In already challenging times, a recent statement that announced the merger of E.ON’s Industrial & Commercial Unit with the Business Solutions division of Npower has worried thousands of employees across both companies.
As per the proposed expansion, Npower’s Business Solutions division would combine with E.ON’s industrial as well as commercial activity across the United Kingdom. This integration is targeted to be completed by December 2021. The Chief Executive for E.ON UK and Npower, Michael Lewis, stated that while these are two complementary companies, their merger would create a diverse experience across various market areas.
For British businesses, it means an increased ability to provide more personalised and smarter support for improving efficiency and reaching net-zero targets.
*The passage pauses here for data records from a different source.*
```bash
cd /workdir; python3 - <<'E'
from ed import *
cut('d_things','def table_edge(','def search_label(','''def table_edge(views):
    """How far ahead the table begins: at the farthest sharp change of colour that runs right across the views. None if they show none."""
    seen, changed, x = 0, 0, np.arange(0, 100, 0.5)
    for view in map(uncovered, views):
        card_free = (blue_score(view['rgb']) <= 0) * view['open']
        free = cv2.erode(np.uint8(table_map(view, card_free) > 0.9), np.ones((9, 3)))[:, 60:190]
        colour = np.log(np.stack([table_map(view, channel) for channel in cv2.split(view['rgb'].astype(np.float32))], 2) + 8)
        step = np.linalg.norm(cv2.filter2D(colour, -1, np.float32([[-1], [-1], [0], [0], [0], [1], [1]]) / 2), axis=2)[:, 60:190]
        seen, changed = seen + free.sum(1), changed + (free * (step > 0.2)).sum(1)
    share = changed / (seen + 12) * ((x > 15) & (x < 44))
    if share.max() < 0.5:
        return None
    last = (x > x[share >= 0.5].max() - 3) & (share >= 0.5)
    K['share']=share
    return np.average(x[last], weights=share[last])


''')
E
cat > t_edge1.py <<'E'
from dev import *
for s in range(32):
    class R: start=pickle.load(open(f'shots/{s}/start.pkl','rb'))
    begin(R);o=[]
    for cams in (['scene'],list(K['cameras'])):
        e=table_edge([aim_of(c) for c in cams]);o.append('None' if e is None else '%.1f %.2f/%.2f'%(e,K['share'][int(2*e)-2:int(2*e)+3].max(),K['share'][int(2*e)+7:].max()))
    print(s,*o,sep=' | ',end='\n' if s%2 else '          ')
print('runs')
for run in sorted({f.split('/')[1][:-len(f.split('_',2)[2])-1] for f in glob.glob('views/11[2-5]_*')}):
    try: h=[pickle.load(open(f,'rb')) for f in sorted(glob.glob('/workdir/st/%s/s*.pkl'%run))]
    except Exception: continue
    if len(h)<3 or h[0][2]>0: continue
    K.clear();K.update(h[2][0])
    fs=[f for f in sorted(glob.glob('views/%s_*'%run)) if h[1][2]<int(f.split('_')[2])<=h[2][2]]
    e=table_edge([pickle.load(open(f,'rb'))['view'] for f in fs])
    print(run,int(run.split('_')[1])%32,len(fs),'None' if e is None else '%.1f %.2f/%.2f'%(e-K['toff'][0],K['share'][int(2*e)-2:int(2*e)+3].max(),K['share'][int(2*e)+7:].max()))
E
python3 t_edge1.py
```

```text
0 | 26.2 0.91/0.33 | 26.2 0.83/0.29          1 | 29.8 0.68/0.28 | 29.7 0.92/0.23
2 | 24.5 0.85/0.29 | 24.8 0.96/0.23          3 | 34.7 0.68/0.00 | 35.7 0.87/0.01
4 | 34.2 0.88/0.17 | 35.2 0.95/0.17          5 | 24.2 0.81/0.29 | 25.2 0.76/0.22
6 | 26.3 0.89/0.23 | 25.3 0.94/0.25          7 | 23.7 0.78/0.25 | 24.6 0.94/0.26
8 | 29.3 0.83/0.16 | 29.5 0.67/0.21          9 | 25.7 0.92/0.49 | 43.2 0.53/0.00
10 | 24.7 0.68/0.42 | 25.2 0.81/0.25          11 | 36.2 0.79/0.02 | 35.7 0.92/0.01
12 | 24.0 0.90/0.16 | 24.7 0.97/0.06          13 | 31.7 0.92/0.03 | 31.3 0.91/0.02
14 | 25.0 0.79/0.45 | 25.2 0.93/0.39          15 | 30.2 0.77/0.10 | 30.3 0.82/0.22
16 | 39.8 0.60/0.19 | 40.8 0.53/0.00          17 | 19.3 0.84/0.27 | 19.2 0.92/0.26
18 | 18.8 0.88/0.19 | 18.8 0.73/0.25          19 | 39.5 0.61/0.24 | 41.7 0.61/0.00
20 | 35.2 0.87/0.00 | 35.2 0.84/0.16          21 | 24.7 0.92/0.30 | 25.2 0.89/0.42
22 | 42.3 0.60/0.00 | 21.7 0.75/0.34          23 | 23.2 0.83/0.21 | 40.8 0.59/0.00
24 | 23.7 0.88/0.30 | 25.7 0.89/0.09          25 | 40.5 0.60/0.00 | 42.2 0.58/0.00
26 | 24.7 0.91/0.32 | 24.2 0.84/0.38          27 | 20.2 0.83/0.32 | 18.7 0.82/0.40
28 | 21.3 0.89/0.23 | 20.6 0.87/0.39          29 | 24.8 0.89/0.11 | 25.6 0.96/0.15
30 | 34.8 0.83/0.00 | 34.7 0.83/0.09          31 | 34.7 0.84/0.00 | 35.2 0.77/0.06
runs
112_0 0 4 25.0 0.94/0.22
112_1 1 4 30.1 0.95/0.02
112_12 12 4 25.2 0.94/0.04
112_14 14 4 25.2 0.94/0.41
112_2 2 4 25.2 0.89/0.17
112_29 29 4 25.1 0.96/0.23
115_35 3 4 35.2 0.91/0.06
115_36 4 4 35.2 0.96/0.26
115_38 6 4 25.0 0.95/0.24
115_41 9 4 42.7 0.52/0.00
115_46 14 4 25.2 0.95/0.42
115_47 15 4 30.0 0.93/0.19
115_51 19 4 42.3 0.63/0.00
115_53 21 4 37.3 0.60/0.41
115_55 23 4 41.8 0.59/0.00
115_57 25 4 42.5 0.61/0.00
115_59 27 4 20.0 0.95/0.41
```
Plans on how the businesses would be merged, including their working locations and the roadmap for migration of customers to a single IT system, are underway. E.ON announced another deal earlier in 2020 with Kraken Technologies, which is an Octopus Group company. As part of this deal, it would migrate all its customers to the Kraken platform within a year. This was touted as E.ON’s next platform that the company was on the path of building.
Just last year, Npower was acquired by E.ON. This move caused a major restructuring within npower to over 4,500 job cuts announced a couple of months before the Christmas holidays. This also had a major negative effect on E.ON’s financials for the year, including a 49% decrease in net income for 2019.
Ever since the acquisition, Npower’s Business Solutions arm continued to function independently. Based on E.ON’s official statements, the merger of these 2 businesses is what would help UK companies access a wide range of energy solutions and expertise.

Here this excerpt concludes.